Proton is the compatibility layer that valve makes that lets you run games on Linux. Proton uses DXVK a program that converts Direct X API calls (windows only) to Vulkan API calls (runs on anything). DXVK alone gives you huge performance benefits (especially on older DirectX 11 and older games) and you can run it on windows.

Proton gives you a ton of other tools that can make huge performance differences.

[–] underline960@sh.itjust.works 15 points 1 month ago (5 children)

Hopefully not a dumb question: If Vulkan runs on anything, assuming their game isn't a Windows (Xbox?) exclusive, why don't more people program their games to use Vulkan instead?

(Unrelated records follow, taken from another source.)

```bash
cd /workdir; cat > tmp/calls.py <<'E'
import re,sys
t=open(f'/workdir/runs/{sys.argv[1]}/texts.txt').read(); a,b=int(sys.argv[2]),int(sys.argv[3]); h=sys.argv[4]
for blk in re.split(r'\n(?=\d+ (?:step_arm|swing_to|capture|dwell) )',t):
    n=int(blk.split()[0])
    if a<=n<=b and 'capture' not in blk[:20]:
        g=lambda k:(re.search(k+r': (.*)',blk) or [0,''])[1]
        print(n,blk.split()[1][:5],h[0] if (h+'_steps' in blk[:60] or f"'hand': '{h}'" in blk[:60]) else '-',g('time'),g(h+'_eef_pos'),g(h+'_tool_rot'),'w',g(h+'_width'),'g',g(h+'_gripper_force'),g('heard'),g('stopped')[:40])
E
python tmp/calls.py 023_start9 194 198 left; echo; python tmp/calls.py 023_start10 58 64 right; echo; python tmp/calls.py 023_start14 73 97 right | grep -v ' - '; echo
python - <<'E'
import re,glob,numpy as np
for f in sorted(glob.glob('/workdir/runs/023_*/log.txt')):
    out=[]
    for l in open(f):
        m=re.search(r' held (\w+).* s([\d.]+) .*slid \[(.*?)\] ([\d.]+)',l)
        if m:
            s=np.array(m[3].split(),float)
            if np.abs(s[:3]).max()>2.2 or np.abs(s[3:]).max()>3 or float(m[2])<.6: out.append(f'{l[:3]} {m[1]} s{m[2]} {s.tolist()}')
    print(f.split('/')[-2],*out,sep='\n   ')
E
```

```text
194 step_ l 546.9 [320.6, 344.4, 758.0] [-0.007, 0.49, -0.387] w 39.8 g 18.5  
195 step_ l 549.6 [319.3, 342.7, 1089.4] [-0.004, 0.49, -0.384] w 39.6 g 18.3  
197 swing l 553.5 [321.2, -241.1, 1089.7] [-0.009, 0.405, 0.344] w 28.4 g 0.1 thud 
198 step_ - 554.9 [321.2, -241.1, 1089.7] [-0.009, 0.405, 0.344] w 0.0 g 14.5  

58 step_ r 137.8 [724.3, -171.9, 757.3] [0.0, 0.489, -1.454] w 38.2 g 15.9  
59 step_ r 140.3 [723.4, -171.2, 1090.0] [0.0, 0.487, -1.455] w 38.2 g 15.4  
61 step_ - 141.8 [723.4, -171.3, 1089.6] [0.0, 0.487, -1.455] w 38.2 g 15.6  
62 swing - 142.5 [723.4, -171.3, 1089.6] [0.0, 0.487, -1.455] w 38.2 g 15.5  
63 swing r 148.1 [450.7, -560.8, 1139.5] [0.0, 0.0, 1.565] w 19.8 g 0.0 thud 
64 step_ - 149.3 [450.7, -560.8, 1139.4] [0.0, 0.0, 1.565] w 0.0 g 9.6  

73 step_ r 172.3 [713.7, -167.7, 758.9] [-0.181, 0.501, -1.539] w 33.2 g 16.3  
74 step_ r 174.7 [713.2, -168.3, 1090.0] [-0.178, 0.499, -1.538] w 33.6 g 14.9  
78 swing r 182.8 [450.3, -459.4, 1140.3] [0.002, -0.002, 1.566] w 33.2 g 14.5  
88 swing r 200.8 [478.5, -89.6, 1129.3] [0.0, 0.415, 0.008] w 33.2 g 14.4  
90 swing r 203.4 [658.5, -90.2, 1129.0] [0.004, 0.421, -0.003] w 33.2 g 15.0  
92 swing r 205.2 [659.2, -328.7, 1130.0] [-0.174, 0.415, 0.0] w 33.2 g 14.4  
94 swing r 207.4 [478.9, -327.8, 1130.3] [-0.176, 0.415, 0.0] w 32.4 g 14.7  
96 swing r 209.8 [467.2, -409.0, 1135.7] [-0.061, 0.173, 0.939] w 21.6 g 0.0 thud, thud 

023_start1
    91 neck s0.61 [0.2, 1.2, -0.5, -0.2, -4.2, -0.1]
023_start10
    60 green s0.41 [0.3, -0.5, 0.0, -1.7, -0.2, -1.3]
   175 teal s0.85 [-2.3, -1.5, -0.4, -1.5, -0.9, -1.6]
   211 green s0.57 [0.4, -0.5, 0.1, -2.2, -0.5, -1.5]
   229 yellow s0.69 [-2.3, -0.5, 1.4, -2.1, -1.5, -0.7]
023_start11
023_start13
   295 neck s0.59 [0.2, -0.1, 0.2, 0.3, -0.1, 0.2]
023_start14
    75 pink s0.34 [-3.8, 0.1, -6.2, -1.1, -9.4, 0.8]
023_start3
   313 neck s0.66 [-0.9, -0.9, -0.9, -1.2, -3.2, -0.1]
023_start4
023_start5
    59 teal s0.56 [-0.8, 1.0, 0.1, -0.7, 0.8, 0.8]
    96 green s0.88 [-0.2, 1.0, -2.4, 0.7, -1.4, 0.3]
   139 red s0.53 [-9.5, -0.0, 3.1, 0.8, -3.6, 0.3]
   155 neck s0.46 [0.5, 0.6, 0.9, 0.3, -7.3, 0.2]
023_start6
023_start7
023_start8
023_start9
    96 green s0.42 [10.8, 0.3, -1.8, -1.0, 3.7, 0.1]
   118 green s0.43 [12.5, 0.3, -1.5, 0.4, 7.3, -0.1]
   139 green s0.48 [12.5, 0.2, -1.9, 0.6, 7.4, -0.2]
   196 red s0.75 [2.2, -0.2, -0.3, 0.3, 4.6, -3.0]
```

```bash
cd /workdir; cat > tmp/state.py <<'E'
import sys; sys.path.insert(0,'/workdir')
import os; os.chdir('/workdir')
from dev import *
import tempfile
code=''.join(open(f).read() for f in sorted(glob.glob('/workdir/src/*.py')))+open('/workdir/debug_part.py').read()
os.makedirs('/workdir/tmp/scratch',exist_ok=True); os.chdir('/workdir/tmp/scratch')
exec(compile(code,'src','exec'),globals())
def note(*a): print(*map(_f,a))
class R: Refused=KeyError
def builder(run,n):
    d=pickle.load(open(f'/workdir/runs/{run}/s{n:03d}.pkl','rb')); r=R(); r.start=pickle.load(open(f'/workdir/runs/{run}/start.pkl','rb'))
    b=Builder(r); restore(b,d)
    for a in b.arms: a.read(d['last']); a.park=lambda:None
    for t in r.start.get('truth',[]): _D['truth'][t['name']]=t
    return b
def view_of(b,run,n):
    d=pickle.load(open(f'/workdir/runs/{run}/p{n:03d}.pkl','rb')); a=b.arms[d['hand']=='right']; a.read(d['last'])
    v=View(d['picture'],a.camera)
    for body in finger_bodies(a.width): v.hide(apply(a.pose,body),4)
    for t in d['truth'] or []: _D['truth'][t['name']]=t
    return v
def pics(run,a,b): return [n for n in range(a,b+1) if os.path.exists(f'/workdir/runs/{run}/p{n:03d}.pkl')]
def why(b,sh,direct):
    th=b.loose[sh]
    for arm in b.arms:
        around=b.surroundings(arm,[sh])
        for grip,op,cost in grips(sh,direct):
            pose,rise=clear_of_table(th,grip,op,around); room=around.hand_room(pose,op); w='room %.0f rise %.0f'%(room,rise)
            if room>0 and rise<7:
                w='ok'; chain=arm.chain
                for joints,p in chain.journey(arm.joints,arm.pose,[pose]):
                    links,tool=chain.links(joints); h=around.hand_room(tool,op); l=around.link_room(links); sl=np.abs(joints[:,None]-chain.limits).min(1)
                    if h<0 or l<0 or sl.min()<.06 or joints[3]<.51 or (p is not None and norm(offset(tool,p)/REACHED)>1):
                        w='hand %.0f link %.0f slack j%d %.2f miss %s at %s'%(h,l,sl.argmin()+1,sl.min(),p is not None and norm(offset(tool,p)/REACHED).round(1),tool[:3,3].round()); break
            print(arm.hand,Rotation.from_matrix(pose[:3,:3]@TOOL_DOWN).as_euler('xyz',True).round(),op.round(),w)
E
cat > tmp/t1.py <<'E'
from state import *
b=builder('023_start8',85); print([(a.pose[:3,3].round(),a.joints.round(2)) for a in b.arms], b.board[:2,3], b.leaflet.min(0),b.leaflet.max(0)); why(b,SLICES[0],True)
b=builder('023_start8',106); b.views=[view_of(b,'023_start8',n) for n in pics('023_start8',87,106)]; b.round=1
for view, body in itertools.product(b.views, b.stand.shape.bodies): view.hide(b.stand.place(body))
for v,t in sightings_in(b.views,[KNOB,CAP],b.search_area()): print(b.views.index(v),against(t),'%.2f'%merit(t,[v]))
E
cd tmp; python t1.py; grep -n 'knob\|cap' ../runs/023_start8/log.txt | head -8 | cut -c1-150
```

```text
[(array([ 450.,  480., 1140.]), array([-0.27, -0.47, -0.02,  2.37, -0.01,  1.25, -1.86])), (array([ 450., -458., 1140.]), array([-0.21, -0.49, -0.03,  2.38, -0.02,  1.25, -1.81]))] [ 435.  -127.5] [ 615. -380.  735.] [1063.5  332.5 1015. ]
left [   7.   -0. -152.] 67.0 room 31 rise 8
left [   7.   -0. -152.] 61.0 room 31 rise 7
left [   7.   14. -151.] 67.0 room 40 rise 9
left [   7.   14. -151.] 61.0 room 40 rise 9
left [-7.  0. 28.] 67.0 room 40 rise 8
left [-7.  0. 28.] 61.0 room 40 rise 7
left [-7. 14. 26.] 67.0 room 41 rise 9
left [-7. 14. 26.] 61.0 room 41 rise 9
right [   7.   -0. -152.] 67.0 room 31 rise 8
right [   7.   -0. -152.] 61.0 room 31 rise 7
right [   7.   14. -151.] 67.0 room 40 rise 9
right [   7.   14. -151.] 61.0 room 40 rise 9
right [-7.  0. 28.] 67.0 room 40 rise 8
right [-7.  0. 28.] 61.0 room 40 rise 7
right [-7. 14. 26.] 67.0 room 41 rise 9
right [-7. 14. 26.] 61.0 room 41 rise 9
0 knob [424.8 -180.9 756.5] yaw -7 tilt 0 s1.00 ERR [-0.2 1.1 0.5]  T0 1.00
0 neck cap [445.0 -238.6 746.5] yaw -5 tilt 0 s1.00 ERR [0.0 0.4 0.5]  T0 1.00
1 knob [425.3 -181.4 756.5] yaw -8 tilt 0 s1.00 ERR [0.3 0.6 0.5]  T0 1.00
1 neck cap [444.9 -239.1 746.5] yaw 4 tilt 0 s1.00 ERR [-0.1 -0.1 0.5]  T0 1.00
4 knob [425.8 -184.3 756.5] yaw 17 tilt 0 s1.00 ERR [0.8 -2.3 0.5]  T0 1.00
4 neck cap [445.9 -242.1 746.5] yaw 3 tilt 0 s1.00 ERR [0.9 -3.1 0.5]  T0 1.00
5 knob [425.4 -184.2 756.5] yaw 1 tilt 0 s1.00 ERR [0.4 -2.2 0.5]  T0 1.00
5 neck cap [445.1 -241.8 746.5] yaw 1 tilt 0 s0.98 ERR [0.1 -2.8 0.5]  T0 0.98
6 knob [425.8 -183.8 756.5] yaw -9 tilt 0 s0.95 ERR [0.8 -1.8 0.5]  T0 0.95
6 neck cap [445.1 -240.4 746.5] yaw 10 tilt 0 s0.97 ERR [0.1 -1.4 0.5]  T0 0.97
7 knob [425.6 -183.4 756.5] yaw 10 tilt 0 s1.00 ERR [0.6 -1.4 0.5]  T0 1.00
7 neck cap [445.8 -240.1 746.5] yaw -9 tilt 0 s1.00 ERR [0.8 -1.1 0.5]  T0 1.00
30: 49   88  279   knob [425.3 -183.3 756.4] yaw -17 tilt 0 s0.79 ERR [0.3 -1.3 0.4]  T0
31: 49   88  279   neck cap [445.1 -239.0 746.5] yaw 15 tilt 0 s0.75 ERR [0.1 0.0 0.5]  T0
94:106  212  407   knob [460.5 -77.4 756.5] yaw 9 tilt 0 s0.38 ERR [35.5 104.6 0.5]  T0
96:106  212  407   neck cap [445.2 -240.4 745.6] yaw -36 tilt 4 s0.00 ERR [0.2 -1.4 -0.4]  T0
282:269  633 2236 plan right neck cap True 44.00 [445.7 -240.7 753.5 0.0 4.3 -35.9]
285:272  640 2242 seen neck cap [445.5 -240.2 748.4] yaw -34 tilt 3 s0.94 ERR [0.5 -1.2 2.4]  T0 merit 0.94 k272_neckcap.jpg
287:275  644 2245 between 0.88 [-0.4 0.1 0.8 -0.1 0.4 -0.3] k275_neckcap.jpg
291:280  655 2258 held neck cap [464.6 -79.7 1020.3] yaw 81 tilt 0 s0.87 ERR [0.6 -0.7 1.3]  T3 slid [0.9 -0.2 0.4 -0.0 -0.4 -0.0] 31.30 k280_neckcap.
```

[–] thejevans@lemmy.ml 25 points 1 month ago (1 children)

It's becoming more common, but it mostly comes down to available tooling. At this point all three of the big game engines have a Vulkan backend available, but that's a fairly recent development. And if a developer isn't using a game engine, writing their own openGL renderer is easy, and writing a Vulkan renderer is a nightmare.

[–] dormedas@lemmy.dormedas.com 15 points 1 month ago

Also a lot of old proprietary game engines were written either specifically for DirectX or additionally for DirectX because in the olden times it was the most advanced and compatible rendering software.

Then, those developers move forward in time to work on other engines and focus primarily on DirectX because it’s still good, compatible, and it’s what they know best. OpenGL languished and it took a while for Vulkan to come out, catch up, and standardize their API.